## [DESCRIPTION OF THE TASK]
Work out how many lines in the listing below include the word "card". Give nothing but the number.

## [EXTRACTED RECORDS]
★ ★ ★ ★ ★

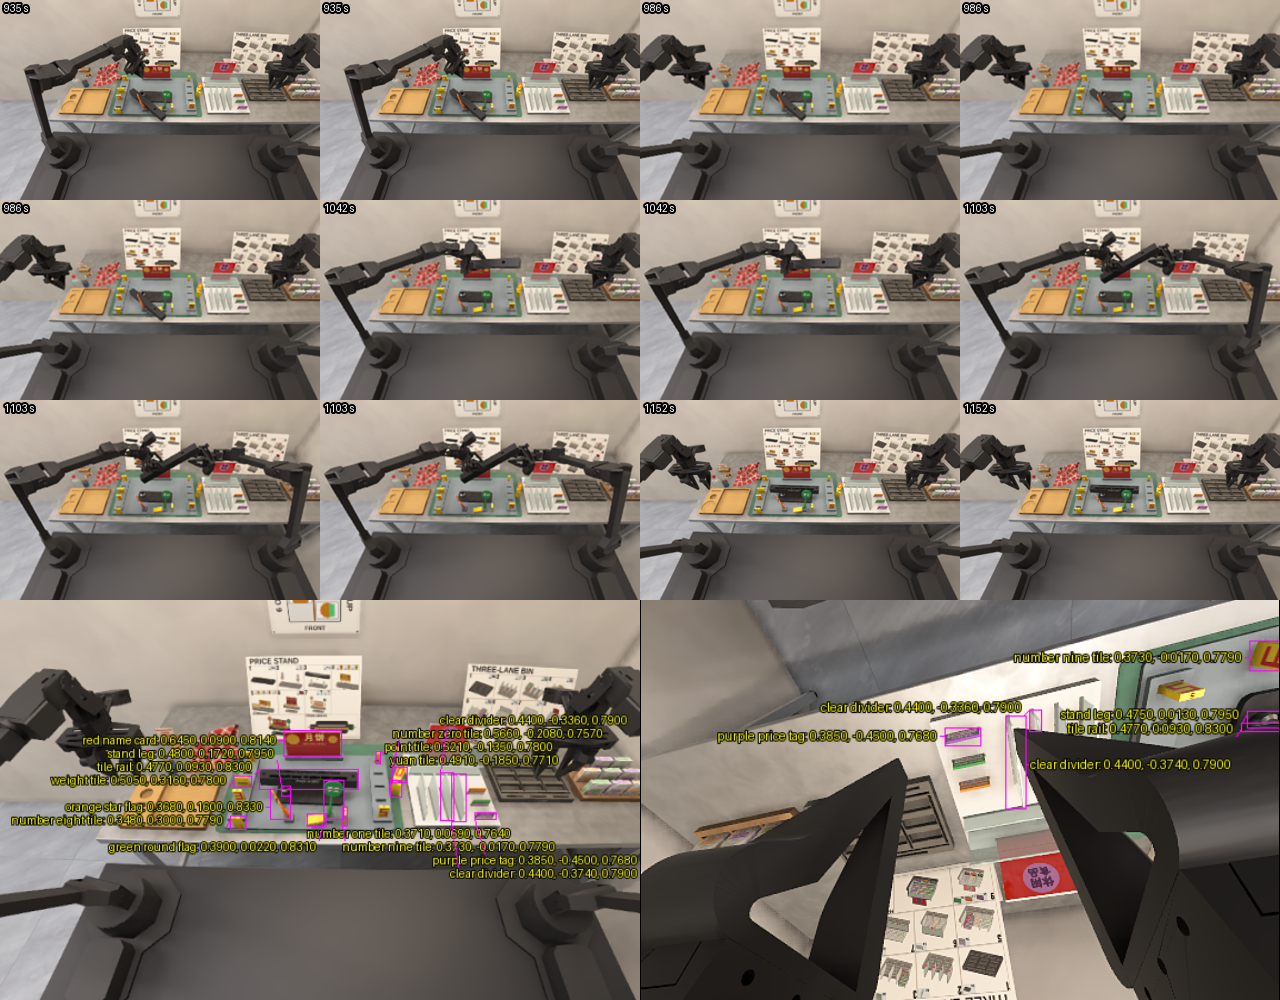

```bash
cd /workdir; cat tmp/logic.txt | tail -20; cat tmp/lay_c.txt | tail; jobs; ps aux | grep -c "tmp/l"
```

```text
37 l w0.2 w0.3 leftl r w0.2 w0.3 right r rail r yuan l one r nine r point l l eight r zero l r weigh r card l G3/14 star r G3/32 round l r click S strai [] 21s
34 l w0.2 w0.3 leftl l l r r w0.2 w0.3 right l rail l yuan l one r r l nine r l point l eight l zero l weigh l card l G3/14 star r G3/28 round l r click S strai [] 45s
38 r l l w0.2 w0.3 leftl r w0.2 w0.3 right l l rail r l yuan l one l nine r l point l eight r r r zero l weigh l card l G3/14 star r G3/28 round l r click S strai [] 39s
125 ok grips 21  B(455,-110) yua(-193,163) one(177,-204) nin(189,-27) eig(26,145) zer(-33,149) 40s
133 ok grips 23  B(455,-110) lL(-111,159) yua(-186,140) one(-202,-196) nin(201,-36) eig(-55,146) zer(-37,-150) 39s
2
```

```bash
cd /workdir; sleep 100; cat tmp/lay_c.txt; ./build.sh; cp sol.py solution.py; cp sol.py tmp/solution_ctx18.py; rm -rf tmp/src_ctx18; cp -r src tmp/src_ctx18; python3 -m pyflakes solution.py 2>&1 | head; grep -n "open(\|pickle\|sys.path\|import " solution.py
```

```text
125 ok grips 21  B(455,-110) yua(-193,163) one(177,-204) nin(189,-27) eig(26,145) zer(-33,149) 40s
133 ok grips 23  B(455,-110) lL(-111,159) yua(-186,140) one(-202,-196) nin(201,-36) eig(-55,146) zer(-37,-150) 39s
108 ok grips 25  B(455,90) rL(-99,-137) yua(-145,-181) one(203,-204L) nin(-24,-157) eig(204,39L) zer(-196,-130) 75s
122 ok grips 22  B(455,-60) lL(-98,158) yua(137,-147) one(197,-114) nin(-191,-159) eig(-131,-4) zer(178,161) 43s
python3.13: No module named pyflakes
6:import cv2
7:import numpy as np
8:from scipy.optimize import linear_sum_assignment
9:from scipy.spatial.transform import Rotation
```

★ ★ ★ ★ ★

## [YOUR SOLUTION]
3